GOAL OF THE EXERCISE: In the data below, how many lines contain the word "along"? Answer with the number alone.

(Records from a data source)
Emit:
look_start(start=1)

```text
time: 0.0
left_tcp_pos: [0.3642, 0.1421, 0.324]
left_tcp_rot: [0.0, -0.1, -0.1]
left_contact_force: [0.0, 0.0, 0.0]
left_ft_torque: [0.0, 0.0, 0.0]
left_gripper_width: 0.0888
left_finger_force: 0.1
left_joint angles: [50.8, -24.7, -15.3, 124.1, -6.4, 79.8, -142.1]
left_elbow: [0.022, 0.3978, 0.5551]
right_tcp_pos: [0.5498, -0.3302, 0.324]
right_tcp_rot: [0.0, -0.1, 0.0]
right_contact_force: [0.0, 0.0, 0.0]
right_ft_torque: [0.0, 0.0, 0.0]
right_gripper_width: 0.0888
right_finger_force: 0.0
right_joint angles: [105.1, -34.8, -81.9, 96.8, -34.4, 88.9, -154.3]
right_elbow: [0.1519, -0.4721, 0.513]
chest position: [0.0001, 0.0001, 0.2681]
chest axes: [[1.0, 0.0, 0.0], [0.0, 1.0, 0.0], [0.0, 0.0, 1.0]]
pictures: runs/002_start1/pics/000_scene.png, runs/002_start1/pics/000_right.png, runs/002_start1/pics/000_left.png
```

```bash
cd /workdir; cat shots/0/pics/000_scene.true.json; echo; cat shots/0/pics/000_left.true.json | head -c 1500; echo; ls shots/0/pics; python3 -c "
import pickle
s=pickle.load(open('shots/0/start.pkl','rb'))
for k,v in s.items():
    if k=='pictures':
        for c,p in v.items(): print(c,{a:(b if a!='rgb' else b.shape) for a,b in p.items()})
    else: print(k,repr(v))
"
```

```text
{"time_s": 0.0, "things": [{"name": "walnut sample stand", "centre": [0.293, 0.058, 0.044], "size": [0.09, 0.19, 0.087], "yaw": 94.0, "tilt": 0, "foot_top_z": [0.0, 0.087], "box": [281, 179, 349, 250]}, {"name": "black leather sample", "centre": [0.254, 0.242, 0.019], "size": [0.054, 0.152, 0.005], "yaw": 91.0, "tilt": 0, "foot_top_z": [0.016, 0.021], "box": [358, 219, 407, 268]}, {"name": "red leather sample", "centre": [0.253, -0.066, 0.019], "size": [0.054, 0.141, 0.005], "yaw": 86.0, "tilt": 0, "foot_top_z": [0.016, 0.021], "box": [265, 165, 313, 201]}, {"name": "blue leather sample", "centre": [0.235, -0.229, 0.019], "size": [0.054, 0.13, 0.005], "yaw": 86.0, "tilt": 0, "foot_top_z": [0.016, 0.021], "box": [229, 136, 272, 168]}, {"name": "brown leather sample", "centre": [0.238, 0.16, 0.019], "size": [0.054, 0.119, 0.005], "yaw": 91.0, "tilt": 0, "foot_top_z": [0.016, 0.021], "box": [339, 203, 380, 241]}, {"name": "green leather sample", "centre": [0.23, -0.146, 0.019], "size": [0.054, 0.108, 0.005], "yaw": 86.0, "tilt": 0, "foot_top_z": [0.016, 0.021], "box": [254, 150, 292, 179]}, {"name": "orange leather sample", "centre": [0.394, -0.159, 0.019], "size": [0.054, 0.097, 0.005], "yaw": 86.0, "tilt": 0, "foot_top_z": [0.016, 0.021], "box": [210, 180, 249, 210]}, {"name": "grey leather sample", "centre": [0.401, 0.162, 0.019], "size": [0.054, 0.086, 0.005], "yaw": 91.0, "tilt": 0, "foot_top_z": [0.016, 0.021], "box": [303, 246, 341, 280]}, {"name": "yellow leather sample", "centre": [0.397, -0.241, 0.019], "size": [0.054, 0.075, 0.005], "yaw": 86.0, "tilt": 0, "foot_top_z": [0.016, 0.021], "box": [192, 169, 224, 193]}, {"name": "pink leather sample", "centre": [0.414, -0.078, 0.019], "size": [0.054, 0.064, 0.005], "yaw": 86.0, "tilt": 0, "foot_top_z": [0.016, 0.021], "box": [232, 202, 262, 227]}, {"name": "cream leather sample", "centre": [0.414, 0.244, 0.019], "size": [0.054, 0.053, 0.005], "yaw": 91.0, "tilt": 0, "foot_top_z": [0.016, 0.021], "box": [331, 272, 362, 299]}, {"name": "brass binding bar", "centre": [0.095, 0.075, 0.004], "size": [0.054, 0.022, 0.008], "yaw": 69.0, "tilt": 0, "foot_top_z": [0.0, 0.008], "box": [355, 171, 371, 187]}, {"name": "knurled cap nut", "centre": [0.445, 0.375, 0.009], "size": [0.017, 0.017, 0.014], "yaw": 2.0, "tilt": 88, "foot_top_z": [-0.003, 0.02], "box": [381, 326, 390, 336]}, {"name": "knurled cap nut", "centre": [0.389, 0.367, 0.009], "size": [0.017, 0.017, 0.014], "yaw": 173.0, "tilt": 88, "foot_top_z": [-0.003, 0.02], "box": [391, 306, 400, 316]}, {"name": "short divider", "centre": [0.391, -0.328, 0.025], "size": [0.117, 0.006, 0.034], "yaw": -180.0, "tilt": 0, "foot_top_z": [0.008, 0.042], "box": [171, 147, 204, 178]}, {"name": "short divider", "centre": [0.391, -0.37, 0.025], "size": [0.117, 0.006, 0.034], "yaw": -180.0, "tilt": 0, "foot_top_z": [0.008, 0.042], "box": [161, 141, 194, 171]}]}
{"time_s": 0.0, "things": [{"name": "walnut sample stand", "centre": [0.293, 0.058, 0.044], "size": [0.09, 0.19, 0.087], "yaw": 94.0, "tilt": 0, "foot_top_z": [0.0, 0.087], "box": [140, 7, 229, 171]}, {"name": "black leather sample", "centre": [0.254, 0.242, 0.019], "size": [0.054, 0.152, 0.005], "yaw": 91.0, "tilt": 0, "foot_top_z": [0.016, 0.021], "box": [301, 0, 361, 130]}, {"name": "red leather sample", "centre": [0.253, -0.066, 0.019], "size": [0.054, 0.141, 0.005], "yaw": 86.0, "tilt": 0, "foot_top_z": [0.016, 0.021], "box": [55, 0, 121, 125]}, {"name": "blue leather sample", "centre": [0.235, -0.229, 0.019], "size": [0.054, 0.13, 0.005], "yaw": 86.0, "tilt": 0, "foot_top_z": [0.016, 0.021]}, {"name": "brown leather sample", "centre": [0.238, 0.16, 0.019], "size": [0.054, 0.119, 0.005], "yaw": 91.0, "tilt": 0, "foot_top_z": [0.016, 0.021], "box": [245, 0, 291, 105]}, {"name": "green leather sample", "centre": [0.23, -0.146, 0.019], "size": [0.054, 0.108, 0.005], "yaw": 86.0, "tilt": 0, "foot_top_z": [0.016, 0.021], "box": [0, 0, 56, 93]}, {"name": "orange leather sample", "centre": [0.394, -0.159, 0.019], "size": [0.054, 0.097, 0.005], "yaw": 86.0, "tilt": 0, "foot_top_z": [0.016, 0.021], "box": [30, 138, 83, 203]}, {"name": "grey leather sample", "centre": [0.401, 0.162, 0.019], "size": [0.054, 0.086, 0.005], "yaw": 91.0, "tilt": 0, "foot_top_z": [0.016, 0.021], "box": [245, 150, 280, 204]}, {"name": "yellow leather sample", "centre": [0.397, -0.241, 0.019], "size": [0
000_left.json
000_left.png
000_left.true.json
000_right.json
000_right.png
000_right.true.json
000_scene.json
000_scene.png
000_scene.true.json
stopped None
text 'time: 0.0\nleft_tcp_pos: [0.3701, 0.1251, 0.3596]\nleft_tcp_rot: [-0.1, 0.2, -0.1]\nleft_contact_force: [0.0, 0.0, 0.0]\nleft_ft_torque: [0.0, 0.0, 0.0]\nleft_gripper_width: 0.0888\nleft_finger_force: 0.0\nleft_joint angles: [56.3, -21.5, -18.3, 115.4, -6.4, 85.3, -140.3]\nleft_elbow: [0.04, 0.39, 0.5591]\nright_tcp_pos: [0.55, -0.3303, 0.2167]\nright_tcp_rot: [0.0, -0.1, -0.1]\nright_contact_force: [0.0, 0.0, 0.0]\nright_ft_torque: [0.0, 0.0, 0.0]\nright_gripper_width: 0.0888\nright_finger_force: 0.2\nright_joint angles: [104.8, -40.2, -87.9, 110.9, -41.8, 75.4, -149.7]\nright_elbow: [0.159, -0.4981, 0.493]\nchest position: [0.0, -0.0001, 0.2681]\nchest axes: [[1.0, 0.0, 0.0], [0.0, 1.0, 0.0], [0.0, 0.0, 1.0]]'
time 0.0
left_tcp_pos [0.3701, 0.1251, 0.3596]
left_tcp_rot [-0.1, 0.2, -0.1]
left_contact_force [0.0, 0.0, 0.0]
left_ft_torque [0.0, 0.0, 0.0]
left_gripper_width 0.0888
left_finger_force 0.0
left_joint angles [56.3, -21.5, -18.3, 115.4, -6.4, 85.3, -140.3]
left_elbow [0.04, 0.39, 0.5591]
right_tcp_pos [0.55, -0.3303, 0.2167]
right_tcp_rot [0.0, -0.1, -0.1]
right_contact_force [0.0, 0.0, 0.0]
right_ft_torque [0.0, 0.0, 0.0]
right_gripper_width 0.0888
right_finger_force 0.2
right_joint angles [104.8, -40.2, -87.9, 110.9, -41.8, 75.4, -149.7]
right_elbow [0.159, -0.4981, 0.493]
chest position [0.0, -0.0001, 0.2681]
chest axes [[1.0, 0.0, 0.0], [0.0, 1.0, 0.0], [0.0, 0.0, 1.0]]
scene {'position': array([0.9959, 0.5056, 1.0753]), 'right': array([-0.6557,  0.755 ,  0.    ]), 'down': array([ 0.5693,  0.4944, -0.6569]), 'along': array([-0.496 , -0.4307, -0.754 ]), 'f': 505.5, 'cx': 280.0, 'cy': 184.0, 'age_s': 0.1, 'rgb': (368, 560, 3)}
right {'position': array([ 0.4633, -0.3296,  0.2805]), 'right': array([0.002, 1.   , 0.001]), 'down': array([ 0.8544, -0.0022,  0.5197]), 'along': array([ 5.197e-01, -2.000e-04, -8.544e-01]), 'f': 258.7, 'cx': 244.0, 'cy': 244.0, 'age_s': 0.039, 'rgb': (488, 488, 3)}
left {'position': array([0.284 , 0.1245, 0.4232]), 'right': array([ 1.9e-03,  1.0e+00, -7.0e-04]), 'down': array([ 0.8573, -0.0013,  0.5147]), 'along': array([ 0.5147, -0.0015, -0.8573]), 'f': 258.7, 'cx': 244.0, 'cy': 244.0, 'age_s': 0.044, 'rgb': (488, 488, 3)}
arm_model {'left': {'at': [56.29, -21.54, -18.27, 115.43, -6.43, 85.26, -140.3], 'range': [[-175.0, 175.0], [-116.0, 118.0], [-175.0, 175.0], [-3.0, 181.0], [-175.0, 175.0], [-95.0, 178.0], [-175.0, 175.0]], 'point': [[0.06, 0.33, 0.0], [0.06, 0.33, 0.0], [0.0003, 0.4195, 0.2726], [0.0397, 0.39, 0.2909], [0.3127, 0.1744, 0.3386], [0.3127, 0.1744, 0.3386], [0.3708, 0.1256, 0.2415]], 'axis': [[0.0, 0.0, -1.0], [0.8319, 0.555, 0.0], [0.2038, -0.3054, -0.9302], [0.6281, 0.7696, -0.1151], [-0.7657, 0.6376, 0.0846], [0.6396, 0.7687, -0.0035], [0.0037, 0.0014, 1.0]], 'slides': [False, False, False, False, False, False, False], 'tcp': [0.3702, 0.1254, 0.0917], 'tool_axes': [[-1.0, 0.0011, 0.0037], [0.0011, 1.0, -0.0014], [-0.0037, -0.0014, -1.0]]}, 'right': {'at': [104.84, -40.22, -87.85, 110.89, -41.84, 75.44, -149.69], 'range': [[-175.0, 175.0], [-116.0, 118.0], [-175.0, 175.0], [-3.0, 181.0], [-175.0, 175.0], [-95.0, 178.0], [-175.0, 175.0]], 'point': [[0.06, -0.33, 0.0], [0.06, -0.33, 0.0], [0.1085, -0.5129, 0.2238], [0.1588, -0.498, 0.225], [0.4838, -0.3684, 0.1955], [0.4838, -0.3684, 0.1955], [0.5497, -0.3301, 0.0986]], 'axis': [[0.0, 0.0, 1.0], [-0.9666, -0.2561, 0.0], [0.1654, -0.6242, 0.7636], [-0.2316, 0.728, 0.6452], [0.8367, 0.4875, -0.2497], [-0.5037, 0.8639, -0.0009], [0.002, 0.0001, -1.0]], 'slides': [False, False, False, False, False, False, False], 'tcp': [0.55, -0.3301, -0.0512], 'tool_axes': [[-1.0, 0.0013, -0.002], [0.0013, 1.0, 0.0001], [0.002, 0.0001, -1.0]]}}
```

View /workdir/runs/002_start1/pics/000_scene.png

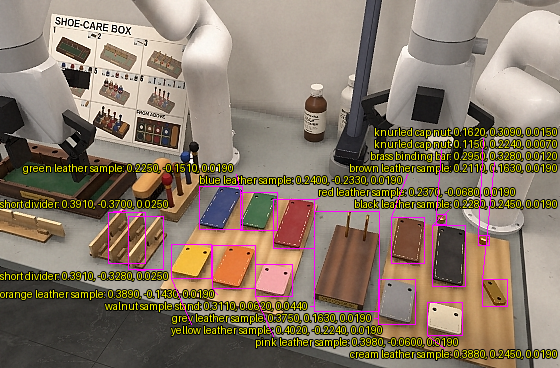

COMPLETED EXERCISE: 3